I can’t google ADHD without coming across a list of workarounds I discovered on my own. “Drop zones” for items to deal with later, buying multiples of things (like scissors) so you can stop looking for them, or even just forgiving yourself for buying books you just can’t seem to get into. You gotta let it go and move on.
At my last job, I can see pretty clearly now these qualities are the things my boss fixated on. He even constantly knit-picked at me for how I compensated for them. The way I functioned was wrong to him, and what I did to work around it was wrong, too. He used that as a pretext to constantly question how much I cared about my work, which hurt a lot, and made me feel like I was a bad person for not functioning the way he did.
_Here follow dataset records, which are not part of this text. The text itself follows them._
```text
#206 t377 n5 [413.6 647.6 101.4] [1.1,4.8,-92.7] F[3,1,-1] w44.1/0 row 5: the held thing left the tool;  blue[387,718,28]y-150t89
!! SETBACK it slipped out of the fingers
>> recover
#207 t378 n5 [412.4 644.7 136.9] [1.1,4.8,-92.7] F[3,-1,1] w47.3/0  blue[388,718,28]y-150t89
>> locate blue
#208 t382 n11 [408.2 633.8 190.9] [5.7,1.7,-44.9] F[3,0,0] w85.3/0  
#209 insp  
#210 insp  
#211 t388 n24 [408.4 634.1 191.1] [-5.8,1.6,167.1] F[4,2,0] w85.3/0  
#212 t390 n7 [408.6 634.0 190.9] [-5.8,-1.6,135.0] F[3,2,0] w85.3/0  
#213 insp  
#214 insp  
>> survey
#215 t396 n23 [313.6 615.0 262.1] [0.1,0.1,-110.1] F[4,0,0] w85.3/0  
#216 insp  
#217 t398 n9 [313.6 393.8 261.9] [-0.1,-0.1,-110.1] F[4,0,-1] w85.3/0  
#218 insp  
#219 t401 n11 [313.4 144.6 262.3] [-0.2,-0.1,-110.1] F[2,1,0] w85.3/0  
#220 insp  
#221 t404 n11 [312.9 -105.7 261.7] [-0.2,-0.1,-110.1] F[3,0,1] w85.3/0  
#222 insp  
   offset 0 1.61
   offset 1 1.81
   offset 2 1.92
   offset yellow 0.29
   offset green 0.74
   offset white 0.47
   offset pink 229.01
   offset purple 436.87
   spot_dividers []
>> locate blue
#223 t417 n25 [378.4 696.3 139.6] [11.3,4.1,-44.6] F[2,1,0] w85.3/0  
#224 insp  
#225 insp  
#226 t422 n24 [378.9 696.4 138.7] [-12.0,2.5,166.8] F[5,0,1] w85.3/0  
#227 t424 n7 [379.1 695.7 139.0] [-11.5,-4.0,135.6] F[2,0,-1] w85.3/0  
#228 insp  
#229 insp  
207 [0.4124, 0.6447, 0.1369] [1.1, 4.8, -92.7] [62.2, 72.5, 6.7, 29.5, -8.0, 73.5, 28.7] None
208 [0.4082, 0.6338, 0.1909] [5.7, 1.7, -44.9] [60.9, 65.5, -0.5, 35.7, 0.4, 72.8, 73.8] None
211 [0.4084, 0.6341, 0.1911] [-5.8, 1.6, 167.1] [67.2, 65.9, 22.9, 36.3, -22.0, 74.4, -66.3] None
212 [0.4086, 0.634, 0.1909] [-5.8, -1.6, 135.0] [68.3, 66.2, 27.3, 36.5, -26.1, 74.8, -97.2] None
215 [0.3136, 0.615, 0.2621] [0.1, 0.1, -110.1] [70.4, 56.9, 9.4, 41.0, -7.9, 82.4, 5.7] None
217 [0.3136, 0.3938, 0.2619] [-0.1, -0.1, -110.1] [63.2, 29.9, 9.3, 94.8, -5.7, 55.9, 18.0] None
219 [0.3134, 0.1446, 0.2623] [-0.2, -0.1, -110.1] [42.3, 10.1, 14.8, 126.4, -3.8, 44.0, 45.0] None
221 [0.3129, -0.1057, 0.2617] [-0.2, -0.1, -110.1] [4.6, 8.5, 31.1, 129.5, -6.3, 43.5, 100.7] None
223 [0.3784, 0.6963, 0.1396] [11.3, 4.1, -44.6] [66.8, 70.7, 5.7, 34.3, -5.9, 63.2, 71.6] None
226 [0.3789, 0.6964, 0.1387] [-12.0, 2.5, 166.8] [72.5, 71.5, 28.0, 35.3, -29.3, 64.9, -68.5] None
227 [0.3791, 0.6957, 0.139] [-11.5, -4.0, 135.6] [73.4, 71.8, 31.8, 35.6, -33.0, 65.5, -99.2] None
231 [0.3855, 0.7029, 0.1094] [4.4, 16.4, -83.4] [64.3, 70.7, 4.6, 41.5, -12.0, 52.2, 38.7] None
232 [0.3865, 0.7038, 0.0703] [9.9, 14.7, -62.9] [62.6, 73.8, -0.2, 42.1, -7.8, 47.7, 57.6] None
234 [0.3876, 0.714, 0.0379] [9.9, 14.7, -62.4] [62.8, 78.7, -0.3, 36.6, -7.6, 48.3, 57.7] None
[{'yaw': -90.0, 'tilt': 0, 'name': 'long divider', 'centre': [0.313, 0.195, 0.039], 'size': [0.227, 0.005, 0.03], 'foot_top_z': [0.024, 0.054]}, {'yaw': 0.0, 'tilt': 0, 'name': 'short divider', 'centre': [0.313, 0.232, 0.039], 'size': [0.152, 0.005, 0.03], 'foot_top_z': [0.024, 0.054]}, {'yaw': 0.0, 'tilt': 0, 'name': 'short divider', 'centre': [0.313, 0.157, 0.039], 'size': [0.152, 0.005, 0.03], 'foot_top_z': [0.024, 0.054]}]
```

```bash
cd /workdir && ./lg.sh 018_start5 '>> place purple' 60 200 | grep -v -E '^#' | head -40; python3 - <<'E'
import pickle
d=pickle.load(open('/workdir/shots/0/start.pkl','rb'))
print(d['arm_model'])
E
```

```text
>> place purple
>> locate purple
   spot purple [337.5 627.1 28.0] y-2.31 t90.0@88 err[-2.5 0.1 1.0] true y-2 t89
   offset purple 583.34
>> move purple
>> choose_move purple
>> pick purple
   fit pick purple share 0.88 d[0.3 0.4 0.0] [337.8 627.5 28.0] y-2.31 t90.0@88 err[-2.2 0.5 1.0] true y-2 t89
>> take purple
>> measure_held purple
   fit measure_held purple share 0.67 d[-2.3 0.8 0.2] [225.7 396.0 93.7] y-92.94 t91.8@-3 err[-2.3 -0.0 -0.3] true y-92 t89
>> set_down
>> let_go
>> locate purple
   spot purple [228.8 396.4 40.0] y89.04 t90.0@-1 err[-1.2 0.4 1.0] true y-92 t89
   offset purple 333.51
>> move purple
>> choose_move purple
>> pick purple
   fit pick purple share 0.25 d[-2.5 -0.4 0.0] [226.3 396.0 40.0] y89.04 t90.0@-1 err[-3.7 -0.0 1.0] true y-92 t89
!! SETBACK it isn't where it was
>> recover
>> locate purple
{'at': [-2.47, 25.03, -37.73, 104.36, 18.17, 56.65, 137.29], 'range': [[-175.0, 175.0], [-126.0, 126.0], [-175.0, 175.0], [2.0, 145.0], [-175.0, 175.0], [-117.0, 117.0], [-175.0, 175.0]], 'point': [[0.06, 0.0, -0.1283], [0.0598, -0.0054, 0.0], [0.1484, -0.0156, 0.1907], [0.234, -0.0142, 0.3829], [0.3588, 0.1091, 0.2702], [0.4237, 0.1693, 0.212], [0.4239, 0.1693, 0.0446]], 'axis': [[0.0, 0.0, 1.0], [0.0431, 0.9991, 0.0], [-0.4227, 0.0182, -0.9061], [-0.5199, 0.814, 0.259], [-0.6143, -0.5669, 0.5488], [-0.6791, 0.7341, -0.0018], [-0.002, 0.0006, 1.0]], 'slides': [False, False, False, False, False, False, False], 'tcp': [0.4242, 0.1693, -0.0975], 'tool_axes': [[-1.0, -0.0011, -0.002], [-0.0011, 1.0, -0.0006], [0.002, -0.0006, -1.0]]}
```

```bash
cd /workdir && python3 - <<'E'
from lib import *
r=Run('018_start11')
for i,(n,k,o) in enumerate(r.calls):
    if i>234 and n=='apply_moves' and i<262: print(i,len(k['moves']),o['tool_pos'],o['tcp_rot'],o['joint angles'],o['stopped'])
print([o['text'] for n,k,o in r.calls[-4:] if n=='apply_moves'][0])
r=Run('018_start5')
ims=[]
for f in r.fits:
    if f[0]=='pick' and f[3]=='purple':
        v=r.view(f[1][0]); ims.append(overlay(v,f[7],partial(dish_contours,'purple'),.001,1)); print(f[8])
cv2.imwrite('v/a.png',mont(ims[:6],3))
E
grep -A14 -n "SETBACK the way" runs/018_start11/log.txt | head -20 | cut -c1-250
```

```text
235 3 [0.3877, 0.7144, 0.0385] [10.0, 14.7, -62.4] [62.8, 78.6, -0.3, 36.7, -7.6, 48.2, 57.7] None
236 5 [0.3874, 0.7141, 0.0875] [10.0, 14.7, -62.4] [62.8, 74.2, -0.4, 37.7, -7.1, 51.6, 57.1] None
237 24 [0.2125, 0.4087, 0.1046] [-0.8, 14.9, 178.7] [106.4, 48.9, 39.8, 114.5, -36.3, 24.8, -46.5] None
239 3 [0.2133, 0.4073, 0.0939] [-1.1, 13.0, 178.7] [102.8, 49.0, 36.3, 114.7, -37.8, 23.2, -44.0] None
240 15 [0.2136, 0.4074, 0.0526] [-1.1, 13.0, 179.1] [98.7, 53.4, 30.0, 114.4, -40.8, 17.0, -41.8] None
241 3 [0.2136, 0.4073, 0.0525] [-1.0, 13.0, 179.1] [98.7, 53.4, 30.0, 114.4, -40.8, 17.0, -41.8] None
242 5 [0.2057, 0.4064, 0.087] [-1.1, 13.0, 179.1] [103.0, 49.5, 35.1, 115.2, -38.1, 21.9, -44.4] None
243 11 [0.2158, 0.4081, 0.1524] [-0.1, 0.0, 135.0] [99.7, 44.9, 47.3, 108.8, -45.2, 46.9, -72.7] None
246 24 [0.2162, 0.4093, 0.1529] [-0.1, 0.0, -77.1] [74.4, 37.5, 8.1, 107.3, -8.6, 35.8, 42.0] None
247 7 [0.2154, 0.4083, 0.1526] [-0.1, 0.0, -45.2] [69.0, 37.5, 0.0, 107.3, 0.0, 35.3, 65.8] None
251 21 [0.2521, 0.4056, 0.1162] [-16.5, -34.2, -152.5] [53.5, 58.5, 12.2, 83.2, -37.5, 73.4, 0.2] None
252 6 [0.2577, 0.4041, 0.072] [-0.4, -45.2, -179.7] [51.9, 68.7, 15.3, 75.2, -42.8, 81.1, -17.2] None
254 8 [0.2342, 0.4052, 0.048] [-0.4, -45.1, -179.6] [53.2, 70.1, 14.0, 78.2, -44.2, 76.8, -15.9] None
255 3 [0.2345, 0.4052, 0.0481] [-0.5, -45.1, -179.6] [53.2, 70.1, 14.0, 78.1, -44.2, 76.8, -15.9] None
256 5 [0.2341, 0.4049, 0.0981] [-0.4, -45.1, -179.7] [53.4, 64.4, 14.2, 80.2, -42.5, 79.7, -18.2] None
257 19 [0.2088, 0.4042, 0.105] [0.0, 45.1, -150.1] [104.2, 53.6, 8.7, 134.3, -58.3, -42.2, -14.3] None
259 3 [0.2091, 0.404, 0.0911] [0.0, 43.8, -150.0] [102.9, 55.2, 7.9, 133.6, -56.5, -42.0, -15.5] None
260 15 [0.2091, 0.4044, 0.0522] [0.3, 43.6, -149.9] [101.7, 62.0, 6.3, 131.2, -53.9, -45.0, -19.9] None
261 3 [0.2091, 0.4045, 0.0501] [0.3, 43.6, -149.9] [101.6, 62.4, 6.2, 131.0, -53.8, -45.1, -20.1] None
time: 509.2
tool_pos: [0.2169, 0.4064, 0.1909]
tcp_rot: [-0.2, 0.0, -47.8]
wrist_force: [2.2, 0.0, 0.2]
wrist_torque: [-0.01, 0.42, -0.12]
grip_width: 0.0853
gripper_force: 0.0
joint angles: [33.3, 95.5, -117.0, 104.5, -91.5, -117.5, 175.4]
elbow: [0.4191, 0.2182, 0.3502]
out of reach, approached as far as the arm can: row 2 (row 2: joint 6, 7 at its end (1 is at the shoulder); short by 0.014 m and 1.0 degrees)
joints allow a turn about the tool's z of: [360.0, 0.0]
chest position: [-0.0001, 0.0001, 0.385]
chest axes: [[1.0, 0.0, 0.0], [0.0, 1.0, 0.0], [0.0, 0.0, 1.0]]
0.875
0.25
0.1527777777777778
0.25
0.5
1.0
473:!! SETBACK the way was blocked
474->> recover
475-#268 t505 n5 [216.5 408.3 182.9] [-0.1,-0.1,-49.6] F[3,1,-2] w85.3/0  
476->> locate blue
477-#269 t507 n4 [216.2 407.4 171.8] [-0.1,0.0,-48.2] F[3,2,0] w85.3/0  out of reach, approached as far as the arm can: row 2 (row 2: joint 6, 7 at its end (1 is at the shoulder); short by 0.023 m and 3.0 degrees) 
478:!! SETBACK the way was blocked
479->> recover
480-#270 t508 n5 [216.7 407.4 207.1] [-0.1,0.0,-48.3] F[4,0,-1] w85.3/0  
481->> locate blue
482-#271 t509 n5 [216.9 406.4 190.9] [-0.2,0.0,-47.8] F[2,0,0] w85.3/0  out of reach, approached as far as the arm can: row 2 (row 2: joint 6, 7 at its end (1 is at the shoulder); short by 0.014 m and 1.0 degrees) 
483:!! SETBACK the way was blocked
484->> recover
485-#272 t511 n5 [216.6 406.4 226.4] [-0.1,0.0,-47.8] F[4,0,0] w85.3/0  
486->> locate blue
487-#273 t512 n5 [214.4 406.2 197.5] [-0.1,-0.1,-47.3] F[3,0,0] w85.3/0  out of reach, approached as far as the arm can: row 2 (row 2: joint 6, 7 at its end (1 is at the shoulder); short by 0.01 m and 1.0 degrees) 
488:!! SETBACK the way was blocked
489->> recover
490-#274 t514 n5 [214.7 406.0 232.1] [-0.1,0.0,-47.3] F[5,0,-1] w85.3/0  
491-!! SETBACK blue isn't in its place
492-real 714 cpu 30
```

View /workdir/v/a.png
So it surprised me none to learn that folks with ADHD are susceptible to gaslighting, too.
I hope me sharing this helps folks identify similar traits in themselves or others they care about.
The latest discussion I read if you want to see more:
https://twitter.com/QUEENBlITCH/status/1274430561747111937
UPDATE: My mom has reminded me I was, in fact, diagnosed with “mild ADHD” sometime around Kindergarten age. They chose non-medication interventions at the time, which I am grateful for given the medications that were available then (~1990). I am currently considering pursuing a new diagnosis to investigate what’s available today.
The pursuant conversation about routine as an intervention further reminded me that I still to this day eat Honey Nut Cheerios every morning (unless planned otherwise the day before) to sidestep executive dysfunction when I’m groggy & hungry because it can seriously derail my entire day. I also get irrationally upset when there’s no milk in the morning, so now I keep strudels in the freezer (non-perishable, see?) as a back up. A great deal of my life is an elaborate ADHD workaround, and I’m mostly fine with that.
UPDATE 2: I cried when I found out Rejection Sensitive Dysphoria is a thing. Holy shit, it me.